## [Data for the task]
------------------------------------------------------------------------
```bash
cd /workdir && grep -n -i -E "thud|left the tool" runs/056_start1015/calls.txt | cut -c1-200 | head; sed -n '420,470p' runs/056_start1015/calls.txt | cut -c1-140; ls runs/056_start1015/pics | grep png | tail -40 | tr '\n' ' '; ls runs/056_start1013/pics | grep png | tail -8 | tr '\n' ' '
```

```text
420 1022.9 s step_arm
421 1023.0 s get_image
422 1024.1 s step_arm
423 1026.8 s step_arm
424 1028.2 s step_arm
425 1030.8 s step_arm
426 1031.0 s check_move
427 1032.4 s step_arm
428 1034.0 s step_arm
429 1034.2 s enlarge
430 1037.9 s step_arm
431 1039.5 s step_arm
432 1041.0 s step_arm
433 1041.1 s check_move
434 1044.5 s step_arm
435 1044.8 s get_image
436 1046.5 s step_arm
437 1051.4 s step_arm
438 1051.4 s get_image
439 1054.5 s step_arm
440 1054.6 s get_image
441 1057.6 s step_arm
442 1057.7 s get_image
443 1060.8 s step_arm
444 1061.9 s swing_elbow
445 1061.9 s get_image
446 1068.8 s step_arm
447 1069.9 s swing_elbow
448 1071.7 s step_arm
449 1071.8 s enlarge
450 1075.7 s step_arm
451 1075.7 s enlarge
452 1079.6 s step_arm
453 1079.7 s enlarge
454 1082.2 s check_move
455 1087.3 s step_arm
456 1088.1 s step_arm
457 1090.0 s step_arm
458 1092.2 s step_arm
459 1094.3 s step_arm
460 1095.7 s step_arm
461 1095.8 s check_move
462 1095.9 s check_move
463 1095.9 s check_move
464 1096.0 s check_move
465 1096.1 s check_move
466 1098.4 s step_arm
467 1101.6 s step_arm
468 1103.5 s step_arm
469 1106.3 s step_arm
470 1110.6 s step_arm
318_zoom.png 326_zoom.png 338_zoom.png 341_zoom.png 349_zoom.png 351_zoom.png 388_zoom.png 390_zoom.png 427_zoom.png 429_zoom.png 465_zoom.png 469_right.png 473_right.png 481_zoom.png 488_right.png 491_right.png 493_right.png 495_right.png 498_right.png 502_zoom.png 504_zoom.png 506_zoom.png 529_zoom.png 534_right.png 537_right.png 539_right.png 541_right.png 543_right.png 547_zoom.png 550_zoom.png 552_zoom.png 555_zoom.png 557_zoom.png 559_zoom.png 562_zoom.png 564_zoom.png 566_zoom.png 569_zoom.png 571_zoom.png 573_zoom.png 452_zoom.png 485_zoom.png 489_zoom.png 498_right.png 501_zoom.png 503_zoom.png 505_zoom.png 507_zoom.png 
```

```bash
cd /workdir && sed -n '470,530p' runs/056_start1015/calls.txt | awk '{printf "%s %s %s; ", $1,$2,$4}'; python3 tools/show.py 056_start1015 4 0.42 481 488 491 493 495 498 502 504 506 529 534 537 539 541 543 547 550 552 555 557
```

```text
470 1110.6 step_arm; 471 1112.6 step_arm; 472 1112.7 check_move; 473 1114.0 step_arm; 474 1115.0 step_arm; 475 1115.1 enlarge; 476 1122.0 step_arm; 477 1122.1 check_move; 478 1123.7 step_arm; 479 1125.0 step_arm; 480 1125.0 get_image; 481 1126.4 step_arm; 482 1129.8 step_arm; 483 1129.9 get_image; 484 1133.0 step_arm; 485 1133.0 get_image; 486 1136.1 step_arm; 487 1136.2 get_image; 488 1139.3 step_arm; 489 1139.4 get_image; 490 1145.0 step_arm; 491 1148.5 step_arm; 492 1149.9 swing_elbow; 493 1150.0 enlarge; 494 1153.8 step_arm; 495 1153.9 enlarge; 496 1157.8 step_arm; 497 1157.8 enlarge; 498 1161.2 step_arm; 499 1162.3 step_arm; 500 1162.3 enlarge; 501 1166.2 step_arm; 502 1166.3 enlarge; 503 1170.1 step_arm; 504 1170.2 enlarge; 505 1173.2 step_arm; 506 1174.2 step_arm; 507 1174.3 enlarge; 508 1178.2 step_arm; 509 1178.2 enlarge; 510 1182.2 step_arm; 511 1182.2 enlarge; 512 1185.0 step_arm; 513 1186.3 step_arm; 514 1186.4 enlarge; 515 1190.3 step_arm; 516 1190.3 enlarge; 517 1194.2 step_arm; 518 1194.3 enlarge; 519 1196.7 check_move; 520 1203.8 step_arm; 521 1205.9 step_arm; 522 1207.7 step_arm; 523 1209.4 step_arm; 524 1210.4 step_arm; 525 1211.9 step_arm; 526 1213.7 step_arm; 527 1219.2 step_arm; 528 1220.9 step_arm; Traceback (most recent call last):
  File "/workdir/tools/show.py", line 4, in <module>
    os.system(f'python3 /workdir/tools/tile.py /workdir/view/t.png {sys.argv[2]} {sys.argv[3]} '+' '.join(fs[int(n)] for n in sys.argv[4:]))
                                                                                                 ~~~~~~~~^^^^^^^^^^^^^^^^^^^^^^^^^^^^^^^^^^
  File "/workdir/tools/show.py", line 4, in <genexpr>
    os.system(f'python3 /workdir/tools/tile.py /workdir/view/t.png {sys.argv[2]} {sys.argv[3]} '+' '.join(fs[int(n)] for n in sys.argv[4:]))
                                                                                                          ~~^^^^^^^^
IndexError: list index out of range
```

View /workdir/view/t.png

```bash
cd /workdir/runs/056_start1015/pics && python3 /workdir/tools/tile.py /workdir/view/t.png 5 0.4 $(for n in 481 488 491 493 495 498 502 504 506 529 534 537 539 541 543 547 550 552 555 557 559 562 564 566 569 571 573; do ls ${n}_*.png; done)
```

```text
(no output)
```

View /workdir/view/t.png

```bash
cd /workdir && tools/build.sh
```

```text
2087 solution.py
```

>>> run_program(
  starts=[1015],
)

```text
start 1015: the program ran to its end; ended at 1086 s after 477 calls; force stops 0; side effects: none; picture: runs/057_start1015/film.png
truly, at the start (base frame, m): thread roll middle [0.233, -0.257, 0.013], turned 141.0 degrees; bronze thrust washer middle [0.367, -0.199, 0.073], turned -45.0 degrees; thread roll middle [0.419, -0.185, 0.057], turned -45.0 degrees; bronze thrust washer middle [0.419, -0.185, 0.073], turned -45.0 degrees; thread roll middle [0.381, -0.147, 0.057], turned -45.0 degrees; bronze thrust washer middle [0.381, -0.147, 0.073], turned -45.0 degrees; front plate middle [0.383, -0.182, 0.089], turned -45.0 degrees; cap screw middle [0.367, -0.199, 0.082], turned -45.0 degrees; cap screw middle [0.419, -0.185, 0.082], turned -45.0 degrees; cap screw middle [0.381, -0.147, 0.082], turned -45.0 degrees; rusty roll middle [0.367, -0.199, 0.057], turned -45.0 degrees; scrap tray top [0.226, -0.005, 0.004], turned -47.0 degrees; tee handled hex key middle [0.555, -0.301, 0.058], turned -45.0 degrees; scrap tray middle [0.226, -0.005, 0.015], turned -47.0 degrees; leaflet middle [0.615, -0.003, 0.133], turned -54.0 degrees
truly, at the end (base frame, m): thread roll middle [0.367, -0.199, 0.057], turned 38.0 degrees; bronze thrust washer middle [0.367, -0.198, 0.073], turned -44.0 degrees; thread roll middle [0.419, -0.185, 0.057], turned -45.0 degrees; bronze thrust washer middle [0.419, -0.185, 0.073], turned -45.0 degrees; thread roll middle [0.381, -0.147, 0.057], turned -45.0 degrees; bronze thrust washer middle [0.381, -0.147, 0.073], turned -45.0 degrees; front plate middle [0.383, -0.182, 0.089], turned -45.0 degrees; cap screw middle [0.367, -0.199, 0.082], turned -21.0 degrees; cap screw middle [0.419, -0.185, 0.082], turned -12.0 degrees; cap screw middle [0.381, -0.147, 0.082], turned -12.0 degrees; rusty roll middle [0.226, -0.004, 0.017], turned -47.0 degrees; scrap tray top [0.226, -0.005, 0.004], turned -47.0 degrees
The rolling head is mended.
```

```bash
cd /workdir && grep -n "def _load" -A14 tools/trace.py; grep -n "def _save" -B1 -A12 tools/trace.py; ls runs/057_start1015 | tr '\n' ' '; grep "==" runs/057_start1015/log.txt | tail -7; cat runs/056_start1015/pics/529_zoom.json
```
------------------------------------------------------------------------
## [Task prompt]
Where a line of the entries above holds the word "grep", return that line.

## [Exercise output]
cd /workdir && grep -n -i -E "thud|left the tool" runs/056_start1015/calls.txt | cut -c1-200 | head; sed -n '420,470p' runs/056_start1015/calls.txt | cut -c1-140; ls runs/056_start1015/pics | grep png | tail -40 | tr '\n' ' '; ls runs/056_start1013/pics | grep png | tail -8 | tr '\n' ' '
cd /workdir && grep -n "def _load" -A14 tools/trace.py; grep -n "def _save" -B1 -A12 tools/trace.py; ls runs/057_start1015 | tr '\n' ' '; grep "==" runs/057_start1015/log.txt | tail -7; cat runs/056_start1015/pics/529_zoom.json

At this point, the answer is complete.